Meta Platforms is the owner of Facebook, Instagram, and WhatsApp, and a major player in AI. It is grouped among the ‘Magnificent Seven’ of dominant tech companies.
Sarasin has been a shareholder in Meta since 2023, and began engaging with the company in the same year.
Engagement on corporate governance and ethical AI
In 2023 and 2024, we sent post-proxy letters to Mark Zuckerberg, the Founder, Chairman, and CEO of Meta, outlining a series of governance and oversight concerns. Despite following up these communications, we have not received a response from the company.
In our correspondence, we raised several critical issues, including:
- The dual-class share structure that grants disproportionate voting control to the founder;
- The combination of the Chair and CEO roles;
- Insufficient board independence and the over-commitment of certain directors;
- The lack of auditor rotation.
We also expressed concerns about Meta's executive compensation practices, which we find to be non-transparent and lacking in objective performance criteria. The pay scheme is entirely at the discretion of the Compensation Committee and consists solely of time-based restricted stock units, with no performance-based conditions. Additionally, we believe the current three-year frequency of the Say on Pay vote is not in shareholders’ best interests. We advocate for annual Say on Pay votes to ensure stronger accountability.
Given the significant risks associated with the deployment of generative AI, we have also requested additional disclosures on how Meta intends to manage misinformation and disinformation risks associated with this technology.
In September 2024, we participated in a collective investor engagement call organised by Meta. During the call, company representatives reiterated their commitment to a safe and trustworthy online environment and highlighted their efforts in the responsible development and deployment of AI models across business operations. However, several of our specific questions remained unanswered.
Subsequently, in October 2024, we coordinated a letter to Meta on behalf of a coalition of 36 investors (including a few of our clients), representing a total of $3.6 trillion in assets under management. This letter called for detailed responses to key concerns, including the effectiveness of content moderation, child protection measures, enforcement of data privacy standards, and the protection of intellectual property rights.

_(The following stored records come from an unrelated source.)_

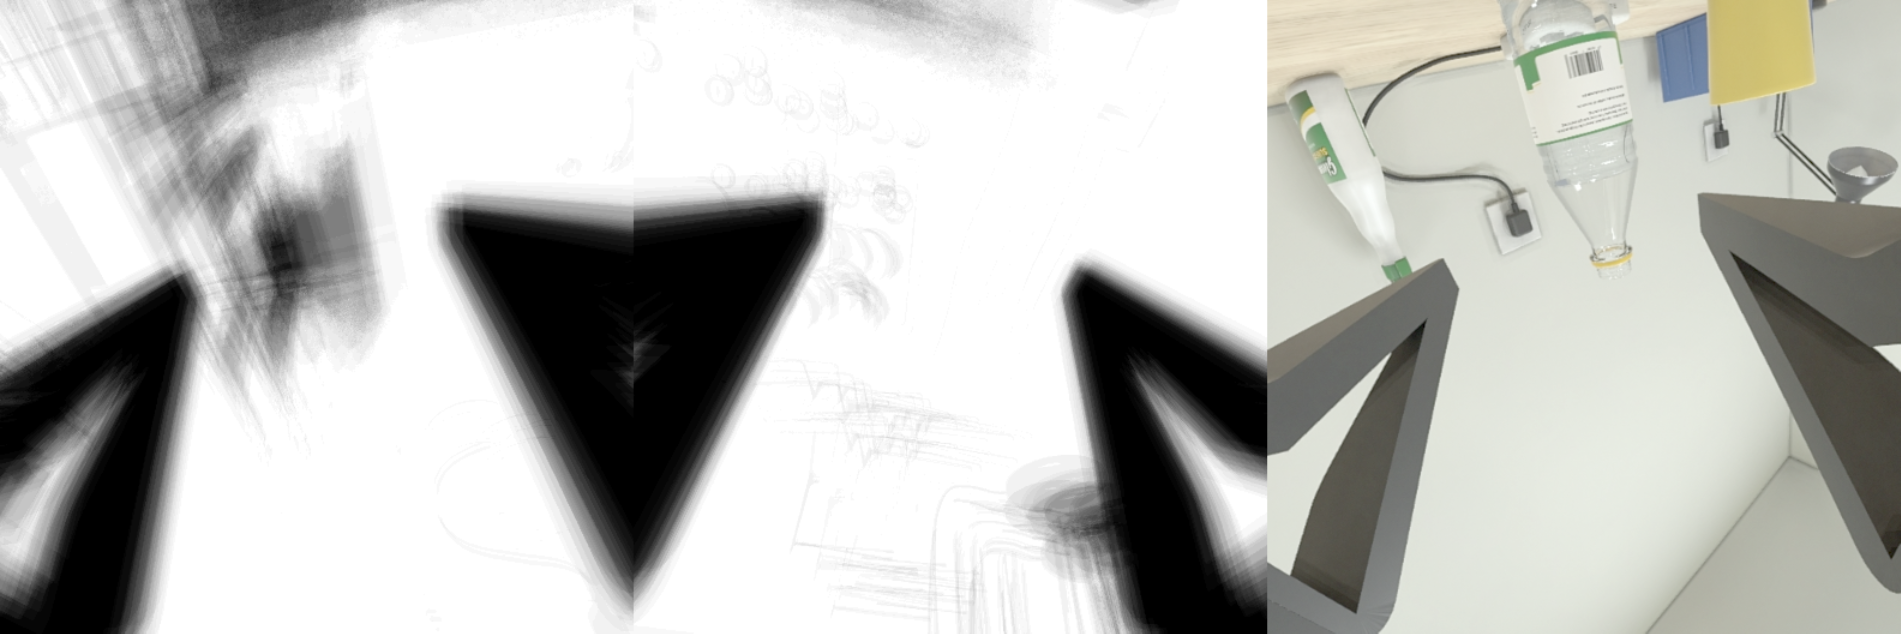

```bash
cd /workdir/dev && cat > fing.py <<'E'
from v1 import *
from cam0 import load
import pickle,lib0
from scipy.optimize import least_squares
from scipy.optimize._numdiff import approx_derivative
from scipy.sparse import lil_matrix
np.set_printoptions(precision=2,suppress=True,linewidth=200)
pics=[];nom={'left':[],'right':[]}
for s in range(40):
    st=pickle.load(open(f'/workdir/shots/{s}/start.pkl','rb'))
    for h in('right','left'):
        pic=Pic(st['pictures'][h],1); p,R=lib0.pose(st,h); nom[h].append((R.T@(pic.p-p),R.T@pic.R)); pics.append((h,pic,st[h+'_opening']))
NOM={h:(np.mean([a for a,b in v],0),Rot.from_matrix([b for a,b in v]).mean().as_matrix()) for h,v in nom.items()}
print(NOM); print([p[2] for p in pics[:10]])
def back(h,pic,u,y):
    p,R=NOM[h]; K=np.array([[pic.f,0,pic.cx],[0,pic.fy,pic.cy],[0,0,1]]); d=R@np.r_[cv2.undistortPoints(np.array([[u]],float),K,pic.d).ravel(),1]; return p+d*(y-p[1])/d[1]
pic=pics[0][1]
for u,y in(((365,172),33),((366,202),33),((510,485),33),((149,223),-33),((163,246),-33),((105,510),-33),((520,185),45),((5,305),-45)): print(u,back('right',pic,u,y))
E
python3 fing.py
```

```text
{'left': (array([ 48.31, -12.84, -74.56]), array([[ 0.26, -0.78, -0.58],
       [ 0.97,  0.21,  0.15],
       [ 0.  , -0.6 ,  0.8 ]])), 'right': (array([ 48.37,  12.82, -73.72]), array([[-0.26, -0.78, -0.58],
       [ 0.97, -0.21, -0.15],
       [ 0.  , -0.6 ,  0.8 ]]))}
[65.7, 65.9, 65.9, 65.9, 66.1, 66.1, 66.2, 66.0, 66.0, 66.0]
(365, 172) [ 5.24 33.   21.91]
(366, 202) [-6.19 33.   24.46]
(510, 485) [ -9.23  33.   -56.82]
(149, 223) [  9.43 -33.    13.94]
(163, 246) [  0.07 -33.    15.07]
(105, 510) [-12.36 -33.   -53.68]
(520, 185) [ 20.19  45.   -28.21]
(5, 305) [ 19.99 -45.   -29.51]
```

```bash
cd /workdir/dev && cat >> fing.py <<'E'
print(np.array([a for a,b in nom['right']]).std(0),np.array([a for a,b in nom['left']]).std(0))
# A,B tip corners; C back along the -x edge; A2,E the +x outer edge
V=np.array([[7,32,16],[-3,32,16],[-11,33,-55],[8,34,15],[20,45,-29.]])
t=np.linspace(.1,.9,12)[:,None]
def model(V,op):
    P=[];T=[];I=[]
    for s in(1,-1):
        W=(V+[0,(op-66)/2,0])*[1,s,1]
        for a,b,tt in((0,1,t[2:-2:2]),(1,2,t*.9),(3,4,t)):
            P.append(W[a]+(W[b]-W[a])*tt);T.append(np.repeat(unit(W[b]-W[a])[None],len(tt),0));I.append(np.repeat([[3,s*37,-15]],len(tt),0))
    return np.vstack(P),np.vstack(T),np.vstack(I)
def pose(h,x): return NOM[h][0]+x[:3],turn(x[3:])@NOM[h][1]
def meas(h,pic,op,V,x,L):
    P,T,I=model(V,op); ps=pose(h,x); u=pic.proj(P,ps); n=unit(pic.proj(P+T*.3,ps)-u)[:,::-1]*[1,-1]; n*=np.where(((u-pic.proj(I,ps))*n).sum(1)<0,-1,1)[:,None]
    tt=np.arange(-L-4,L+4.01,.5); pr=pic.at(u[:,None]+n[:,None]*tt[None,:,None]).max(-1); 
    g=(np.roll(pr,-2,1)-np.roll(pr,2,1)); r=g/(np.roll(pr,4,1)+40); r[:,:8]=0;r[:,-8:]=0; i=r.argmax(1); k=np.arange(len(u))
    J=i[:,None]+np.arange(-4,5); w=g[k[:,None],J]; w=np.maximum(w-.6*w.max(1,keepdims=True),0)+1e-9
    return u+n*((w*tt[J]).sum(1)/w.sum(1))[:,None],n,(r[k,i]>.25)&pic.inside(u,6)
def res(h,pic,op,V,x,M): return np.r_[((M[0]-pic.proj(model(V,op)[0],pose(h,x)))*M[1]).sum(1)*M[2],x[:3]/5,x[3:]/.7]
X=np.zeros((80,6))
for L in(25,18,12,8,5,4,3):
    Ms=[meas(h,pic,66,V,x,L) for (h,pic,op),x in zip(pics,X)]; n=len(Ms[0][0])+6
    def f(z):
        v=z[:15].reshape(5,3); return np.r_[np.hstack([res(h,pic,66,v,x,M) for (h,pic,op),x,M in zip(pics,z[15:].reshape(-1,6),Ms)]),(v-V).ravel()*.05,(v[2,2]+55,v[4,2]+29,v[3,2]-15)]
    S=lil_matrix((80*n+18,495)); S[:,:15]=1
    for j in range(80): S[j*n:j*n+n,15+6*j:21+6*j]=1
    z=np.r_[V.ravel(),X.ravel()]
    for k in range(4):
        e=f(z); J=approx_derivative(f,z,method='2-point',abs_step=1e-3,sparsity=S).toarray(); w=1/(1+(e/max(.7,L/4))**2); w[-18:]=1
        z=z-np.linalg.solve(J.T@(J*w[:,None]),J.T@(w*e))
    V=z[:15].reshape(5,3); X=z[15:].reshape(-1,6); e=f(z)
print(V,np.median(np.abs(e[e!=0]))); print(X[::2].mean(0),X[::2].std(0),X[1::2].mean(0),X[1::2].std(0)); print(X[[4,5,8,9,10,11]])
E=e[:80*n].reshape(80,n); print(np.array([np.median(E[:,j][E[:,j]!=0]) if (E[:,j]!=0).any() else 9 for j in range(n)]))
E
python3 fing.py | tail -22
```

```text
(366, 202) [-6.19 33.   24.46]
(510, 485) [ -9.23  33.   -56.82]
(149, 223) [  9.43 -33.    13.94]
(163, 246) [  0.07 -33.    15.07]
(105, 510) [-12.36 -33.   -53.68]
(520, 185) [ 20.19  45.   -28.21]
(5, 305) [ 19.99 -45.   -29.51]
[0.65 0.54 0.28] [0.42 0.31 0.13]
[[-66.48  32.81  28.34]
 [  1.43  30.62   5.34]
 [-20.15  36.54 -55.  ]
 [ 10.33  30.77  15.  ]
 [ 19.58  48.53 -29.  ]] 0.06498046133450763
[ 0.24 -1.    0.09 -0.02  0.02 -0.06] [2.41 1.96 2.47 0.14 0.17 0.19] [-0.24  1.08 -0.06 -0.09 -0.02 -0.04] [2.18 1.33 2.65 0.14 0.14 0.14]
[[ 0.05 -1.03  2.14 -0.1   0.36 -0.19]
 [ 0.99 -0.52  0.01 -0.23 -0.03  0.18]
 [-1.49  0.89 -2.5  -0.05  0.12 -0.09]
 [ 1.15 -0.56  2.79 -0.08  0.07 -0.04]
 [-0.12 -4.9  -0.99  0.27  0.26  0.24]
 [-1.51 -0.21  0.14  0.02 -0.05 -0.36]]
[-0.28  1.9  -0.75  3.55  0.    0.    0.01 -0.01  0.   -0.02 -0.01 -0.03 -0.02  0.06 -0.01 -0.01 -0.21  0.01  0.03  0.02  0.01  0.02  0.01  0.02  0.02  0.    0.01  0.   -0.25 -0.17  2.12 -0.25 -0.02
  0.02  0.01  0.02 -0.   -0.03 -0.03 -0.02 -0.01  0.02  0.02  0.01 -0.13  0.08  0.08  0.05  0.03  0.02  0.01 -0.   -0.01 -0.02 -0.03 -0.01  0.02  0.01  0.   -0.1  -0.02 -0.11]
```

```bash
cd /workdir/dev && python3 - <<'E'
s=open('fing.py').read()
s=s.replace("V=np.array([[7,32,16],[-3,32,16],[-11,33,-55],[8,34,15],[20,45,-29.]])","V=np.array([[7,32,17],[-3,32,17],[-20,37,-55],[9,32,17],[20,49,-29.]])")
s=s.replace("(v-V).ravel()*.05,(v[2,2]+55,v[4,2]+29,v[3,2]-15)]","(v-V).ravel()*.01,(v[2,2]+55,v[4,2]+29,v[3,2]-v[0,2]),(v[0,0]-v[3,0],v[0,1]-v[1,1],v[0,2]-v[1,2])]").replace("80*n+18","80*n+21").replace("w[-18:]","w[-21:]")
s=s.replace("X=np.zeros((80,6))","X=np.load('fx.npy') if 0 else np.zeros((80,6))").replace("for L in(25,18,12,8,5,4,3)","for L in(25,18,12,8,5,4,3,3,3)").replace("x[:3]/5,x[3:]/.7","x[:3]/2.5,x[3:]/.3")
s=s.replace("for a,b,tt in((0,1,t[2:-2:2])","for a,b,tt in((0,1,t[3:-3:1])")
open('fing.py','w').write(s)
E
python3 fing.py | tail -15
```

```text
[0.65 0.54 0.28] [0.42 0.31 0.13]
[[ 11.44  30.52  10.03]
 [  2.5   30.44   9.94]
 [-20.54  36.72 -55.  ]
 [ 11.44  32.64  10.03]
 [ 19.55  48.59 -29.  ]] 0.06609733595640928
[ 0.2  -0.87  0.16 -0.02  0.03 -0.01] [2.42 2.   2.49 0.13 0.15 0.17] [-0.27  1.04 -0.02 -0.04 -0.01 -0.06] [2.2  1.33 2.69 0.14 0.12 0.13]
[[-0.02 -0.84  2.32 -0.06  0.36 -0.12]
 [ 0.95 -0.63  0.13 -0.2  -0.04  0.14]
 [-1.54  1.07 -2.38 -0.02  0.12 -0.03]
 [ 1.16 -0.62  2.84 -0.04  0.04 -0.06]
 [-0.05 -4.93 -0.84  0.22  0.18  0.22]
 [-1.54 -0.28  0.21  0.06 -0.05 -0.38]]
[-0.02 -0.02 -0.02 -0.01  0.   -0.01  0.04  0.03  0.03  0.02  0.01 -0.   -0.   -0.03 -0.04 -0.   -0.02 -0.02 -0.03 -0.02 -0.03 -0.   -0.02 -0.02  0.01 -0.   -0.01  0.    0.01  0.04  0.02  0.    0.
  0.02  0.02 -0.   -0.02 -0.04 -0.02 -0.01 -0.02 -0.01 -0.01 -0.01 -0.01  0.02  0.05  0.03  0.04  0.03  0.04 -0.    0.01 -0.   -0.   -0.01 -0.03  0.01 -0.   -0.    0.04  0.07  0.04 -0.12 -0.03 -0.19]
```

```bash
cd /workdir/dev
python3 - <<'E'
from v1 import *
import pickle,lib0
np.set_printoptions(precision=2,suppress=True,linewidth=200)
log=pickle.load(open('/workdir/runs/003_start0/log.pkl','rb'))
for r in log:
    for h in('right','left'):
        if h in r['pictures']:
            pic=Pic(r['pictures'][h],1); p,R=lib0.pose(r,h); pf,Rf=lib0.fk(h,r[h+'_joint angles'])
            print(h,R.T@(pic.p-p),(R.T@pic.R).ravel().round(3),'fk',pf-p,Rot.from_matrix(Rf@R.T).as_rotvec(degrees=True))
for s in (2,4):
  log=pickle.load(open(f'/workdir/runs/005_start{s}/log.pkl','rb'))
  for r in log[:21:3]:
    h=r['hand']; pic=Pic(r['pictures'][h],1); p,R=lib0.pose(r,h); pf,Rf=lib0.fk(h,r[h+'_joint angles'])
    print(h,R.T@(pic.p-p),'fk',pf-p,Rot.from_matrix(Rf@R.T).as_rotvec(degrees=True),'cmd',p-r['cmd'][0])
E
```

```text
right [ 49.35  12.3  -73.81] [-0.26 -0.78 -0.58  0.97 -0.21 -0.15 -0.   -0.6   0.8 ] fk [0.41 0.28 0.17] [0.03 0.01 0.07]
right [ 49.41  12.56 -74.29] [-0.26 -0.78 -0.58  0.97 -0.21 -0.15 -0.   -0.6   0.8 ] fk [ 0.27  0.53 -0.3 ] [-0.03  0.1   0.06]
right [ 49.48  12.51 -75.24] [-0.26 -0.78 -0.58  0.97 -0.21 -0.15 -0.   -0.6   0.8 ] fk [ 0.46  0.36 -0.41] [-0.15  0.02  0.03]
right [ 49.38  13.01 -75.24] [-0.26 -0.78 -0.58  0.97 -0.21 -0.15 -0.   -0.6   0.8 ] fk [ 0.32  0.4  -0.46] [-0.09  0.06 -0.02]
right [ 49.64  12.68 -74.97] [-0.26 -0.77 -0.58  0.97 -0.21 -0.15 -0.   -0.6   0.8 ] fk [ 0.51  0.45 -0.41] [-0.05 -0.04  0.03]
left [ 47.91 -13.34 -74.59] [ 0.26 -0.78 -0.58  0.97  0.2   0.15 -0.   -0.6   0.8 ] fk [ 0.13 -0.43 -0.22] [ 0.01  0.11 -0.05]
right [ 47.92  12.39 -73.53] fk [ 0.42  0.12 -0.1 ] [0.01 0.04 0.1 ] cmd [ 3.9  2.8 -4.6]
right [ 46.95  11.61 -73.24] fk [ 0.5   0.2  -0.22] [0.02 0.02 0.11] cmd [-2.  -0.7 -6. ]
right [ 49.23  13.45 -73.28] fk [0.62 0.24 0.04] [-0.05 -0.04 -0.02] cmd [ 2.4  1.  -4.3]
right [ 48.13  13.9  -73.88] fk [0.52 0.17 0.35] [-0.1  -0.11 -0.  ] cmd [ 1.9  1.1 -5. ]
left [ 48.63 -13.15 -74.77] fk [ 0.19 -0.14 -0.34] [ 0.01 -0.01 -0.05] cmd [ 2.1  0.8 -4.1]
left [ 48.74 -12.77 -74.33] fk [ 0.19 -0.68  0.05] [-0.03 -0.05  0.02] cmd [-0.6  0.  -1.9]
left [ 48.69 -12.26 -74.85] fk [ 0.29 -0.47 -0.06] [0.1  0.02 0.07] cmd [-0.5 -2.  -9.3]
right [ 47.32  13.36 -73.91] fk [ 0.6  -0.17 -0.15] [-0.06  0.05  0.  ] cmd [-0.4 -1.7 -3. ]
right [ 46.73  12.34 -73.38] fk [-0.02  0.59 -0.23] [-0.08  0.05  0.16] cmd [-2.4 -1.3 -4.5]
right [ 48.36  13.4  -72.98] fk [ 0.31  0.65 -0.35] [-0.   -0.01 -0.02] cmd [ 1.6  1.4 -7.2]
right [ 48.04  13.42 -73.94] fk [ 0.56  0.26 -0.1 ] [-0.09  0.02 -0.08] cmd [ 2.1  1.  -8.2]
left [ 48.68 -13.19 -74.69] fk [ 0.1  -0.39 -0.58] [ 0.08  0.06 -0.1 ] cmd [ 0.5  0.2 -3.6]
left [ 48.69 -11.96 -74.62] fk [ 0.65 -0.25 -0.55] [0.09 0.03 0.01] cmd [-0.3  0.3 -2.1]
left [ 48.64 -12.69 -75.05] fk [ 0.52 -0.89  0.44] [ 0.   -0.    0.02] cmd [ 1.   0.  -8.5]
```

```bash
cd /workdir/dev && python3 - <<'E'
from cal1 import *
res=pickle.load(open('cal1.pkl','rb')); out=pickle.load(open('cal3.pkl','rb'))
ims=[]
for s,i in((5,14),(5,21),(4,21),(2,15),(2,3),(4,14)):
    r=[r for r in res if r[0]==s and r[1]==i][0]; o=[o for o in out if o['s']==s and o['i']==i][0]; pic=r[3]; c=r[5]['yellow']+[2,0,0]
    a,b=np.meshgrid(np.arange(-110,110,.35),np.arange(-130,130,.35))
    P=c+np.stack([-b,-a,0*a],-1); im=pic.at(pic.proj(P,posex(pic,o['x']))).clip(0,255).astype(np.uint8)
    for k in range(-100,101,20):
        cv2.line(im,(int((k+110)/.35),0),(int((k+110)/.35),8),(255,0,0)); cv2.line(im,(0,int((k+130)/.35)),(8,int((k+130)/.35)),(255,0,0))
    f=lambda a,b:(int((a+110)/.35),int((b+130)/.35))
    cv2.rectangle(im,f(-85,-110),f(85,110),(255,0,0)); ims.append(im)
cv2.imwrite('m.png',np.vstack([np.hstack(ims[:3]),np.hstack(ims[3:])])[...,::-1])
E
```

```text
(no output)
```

Meta’s ESG officer in Investor Relations responded, indicating that our concerns would be addressed in the next investor call. However, in January 2025, a number of developments gave rise to further concern:
- Fact-checking programme terminated: Mark Zuckerberg announced the termination of Meta’s fact-checking programme, to be replaced by “Community Notes.” Evidence from similar initiatives (e.g. on X, formerly Twitter) suggests that such systems suffer from limited speed and coverage, raising doubts about their effectiveness[1]. The decision-making process behind this shift remains unclear.
- Changes in content moderation: In the same announcement, Zuckerberg stated that Meta would no longer moderate certain “less severe” topics – such as immigration, gender, and politics – unless additional alerting (e.g., user reports) is provided. He cited a 10–20% false positive rate in past content demotions as a rationale. However, the decision-making authority and process behind these changes remain opaque. Meta maintains that it will continue addressing serious violations such as terrorism, child sexual exploitation, drug-related content, fraud, and scams.
- New Board appointments: Meta appointed three new board directors, including Dana White, President of the Ultimate Fighting Championship. Reports suggest a personal relationship between White, Trump, and Zuckerberg[2], raising questions about his independence. Additionally, we do not see a clear alignment between his background and the strategic needs of a leading information technology company.
- Leadership change in Global Affairs: We also learned that Sir Nick Clegg, Meta’s former President of Global Affairs – and the original addressee of our October engagement letter – has been replaced by his deputy, Joel Kaplan, a long-time Republican strategist.
In February 2025, we submitted a follow-up letter on behalf of the same investor group, requesting that Meta clarify how it plans to address both ongoing and new concerns at the next investor call. In particular, we emphasised the lack of transparency in recent decision-making processes.
To date, we have not received a response. We have since learned that our primary point of contact in ESG Investor Relations is no longer with the company. Based on our discussions with fellow investors, it appears that the opportunity to engage with Meta has effectively been suspended.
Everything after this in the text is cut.